Hmm... I don't even know what to tell you here. I guess the first thing you need to do is examine why you really want to have this encounter. Even if you successfully broach the subject and your wife agrees, there's always the chance she's going to freak out after the fact. When you are married, unless you are in a declared "open" relationship, there's no such thing as "just sex".

You have to decide if your desire for this other woman is intense enough to risk you relationship with your wife. I mean, there are a lot of women I'm sexually attracted to that I'd love to sleep with, but it's not worth risking my marriage over. I truly think I could talk my wife into letting me, but how would she feel after the fact? WHo knows, and I'm not willing to take that chance. That's what you have to decide first, are you willing to risk it.

Andyou are right about fantasizing being different than an actual encounter. I once (in a fit if stupidity) told my wife about a fantasy I'd had about being with her and her sister. She was cool with it, in fact it was a fairly erotic conversation, but I never would follow through with it. Then a couple months later, her sister moves in with us and I got really nervous. Finally I broached the subject with my wife, to find out if she was freaked otu by what I'd told her. She laughed at me and said if she thought for a minute I'd actually try and start something she'd be worried, but she knew I'd never do that to her, so it was just a harmless fantasy.

So see, there's a difference there. If I had seriously brought up the issue, chances are she'd have been really hurt. It's just hard to tell. :(
 
Not married either, but the best way is to talk to your wife about these sorts of things. Put yourself in her shoes... would you feel comfortable if she wanted some other guy? Communication is where it is... have a seat, sit down and chat... think about the other woman's husband as well. Cheers
 
Is this the same person you were referring to in this thread? Just curious--it seems to be the same situation, different story.

You're absolutely right--a great fantasy doesn't always work out well in reality.

It sounds like your wife's aware of the attraction, particularly if she pretends to be this woman during sex. As for broaching the subject, I'm not sure how you should do it. I wouldn't bring it up during sex, because she might assume that it's part of the fantasy and not something that you're asking permission to do. If you two are as "open" as you say you are, then you should be able to figure this out.
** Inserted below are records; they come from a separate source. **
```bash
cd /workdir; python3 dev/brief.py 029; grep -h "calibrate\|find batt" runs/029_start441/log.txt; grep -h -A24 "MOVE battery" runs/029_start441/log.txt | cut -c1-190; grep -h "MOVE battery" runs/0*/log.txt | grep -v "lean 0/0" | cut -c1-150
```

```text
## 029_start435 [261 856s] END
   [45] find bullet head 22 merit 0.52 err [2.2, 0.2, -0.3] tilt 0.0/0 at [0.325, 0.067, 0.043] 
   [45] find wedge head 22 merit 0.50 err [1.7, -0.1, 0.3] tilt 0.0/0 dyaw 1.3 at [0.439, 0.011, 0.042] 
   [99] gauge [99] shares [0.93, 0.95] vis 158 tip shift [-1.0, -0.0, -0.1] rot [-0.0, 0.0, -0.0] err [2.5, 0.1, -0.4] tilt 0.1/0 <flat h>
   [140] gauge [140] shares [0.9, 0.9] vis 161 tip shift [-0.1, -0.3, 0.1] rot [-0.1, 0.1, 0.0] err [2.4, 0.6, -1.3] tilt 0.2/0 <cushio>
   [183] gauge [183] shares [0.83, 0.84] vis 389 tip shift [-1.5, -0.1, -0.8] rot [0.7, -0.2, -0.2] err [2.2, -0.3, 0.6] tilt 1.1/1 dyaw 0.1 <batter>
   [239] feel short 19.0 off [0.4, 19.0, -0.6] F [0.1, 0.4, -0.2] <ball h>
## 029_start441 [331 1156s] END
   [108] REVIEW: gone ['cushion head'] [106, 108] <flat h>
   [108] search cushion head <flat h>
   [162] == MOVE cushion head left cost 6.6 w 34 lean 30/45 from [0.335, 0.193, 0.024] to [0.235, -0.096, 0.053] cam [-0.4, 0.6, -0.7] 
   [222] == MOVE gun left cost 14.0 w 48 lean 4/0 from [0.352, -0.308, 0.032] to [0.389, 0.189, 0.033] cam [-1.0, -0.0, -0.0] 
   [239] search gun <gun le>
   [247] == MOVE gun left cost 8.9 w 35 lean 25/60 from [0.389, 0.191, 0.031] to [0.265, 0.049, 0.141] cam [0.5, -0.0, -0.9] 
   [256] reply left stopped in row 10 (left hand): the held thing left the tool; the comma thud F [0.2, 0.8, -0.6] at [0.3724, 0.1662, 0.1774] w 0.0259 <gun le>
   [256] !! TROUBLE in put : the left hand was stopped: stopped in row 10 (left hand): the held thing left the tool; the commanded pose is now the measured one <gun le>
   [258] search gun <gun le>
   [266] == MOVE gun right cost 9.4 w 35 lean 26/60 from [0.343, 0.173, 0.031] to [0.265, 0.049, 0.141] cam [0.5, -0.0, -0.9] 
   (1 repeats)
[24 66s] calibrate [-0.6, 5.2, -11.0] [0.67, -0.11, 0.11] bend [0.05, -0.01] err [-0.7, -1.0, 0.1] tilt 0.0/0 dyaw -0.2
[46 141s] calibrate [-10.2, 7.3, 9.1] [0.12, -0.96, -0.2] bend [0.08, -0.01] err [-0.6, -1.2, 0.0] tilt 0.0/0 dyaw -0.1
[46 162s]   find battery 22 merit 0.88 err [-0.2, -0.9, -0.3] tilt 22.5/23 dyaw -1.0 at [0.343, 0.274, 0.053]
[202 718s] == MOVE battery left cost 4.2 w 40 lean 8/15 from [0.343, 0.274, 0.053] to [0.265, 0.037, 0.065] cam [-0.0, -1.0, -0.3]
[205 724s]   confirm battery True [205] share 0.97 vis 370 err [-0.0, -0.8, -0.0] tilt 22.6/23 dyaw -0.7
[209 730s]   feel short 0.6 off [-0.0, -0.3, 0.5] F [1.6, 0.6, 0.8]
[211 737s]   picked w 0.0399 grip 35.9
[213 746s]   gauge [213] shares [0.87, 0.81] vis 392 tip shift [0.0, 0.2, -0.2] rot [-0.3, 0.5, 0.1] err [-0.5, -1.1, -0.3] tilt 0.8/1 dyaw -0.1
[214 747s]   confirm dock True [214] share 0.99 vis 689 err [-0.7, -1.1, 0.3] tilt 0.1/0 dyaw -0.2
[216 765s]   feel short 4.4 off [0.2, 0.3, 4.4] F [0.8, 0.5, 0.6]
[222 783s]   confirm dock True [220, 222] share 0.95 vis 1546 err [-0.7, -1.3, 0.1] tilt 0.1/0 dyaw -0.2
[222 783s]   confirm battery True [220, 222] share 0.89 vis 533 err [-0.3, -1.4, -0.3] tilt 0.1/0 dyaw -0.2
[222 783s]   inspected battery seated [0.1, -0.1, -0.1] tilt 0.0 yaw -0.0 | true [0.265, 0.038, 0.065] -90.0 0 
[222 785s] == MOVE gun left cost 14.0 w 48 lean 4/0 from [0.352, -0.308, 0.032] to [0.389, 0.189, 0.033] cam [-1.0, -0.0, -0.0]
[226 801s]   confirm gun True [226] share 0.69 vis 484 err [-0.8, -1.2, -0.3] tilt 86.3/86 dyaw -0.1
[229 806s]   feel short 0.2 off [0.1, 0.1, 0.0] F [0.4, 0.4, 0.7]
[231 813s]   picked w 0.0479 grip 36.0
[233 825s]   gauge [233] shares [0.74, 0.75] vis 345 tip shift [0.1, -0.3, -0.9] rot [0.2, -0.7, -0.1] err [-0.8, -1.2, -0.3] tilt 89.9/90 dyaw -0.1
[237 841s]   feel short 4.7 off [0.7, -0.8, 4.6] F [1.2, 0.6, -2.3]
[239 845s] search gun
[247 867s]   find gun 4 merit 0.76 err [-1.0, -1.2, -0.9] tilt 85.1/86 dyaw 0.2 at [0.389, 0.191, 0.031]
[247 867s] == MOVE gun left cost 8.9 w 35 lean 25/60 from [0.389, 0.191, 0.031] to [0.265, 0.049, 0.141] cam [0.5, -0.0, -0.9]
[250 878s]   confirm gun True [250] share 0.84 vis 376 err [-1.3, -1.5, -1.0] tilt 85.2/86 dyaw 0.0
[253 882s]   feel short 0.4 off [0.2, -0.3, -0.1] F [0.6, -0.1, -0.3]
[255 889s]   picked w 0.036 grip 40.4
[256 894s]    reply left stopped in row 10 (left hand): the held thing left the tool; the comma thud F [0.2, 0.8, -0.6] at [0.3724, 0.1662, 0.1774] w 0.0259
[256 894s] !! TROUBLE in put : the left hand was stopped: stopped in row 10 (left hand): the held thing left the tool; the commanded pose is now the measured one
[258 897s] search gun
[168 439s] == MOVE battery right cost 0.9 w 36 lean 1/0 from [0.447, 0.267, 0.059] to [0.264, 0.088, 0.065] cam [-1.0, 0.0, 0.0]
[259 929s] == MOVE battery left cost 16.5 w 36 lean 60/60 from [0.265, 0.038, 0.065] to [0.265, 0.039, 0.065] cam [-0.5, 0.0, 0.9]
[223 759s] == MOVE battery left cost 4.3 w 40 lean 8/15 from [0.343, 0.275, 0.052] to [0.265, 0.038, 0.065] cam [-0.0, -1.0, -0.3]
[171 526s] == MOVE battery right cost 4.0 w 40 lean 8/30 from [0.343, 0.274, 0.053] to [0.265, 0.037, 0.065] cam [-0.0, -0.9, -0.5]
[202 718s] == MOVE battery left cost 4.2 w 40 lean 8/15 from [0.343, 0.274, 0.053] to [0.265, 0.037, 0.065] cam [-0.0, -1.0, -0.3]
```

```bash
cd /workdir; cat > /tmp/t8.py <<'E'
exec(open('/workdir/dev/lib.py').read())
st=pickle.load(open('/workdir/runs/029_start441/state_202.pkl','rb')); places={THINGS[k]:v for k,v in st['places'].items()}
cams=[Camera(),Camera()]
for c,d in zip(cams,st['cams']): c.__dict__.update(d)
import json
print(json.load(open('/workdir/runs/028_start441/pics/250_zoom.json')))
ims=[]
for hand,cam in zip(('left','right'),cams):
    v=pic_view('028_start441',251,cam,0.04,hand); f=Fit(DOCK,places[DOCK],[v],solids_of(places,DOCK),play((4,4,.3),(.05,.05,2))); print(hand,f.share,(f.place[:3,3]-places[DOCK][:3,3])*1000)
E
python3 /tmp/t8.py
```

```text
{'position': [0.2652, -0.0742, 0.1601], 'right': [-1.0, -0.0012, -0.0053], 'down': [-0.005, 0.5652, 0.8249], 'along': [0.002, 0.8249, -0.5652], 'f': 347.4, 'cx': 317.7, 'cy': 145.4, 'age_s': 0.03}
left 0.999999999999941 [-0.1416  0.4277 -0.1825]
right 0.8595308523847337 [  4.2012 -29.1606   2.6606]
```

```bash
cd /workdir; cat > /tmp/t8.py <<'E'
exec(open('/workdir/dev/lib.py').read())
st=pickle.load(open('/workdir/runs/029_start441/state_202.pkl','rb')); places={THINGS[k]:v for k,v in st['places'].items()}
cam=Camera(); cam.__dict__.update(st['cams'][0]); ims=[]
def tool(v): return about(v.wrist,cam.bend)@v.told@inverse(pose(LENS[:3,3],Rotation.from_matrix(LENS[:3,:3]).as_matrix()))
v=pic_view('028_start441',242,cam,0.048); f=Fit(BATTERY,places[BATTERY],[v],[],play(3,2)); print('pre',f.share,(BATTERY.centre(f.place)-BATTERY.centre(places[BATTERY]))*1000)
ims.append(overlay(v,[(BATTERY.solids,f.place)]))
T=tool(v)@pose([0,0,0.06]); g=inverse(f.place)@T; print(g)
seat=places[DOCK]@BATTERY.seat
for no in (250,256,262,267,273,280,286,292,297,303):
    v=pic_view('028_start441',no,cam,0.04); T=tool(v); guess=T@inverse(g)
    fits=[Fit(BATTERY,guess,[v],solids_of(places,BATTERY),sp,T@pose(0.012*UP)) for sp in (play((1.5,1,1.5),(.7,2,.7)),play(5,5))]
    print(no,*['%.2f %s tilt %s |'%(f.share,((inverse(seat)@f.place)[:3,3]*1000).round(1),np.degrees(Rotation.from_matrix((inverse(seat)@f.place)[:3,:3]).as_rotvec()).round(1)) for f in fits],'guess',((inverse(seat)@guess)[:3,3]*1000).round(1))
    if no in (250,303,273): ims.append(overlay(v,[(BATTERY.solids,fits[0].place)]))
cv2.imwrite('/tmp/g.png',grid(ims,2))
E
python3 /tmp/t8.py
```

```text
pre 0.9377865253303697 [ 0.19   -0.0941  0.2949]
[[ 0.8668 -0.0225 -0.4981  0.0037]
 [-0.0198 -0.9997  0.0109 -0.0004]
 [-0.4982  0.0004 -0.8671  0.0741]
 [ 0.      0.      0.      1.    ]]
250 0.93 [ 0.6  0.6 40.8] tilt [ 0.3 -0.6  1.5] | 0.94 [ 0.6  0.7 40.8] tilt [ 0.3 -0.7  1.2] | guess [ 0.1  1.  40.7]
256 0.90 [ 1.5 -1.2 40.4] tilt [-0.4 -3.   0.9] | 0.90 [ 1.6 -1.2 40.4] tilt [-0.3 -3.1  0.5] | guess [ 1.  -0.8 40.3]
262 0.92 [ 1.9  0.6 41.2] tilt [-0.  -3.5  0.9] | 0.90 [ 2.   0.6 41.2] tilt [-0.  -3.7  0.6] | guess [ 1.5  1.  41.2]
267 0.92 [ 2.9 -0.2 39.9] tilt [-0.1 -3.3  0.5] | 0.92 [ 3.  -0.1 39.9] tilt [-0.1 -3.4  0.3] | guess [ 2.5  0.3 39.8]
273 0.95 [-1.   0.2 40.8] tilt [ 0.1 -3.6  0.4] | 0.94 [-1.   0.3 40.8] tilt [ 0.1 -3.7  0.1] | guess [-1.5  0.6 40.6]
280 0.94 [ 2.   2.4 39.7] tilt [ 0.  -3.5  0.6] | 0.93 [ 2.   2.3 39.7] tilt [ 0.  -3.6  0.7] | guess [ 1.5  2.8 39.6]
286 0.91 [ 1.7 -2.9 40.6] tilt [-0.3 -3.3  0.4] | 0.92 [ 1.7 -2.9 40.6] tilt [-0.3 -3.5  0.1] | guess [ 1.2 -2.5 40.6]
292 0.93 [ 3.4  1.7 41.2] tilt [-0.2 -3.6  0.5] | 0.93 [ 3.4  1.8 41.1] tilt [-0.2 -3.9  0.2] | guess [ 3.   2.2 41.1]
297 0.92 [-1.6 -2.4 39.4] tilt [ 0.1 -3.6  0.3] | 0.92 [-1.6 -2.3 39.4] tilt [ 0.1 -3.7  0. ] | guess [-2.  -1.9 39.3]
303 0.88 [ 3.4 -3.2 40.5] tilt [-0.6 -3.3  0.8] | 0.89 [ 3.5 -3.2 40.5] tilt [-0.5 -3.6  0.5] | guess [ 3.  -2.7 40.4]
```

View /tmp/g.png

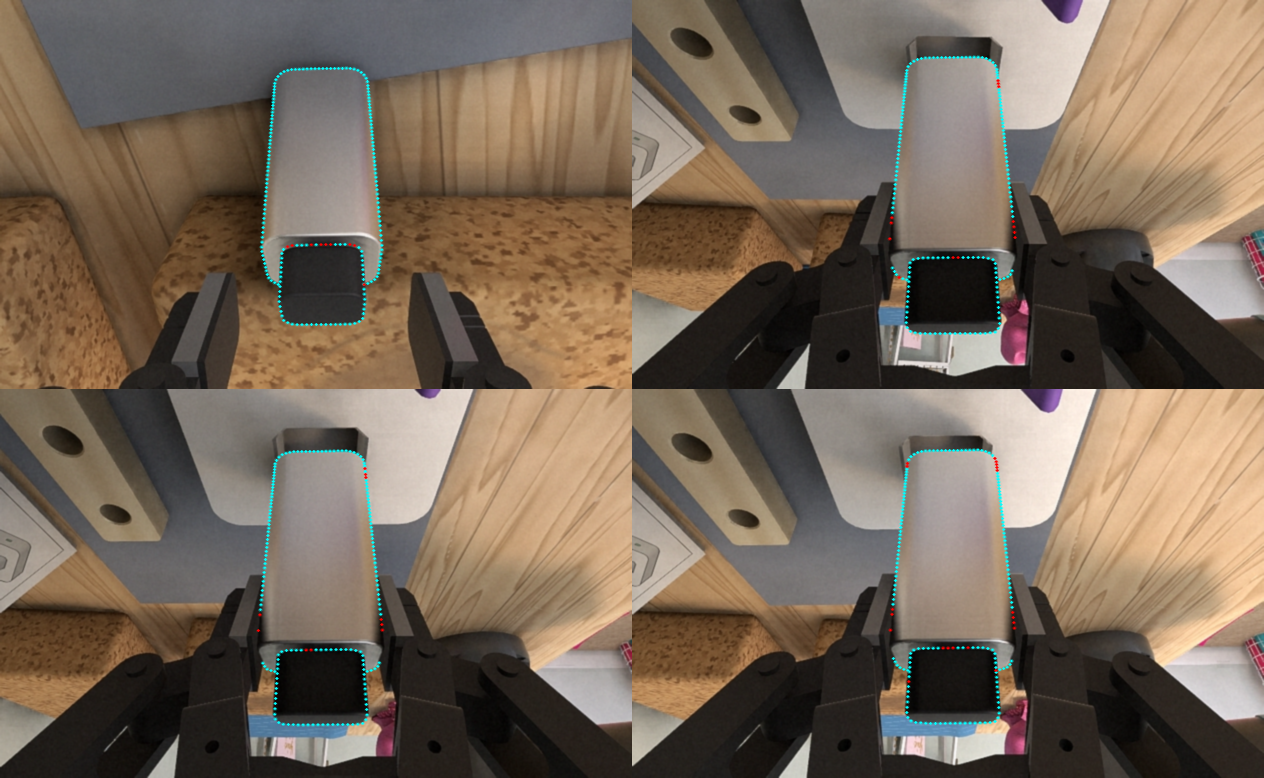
Before you make any decisions, think carefully about potential consequences, such as unintended pregnancy, STDs, etc. Furthermore, even though you're thinking this is "just sex," keep in mind that not everyone can separate sex and emotions. How would you deal with this if it became an issue? Would it be worth sacrificing the friendship?

I'm curious--would your wife, if she were interested, have the opportunity to fuck this woman's husband or someone else of her choosing? Not that I think there should be a tit-for-tat (so to speak) exchange. I'm just not a fan of double standards.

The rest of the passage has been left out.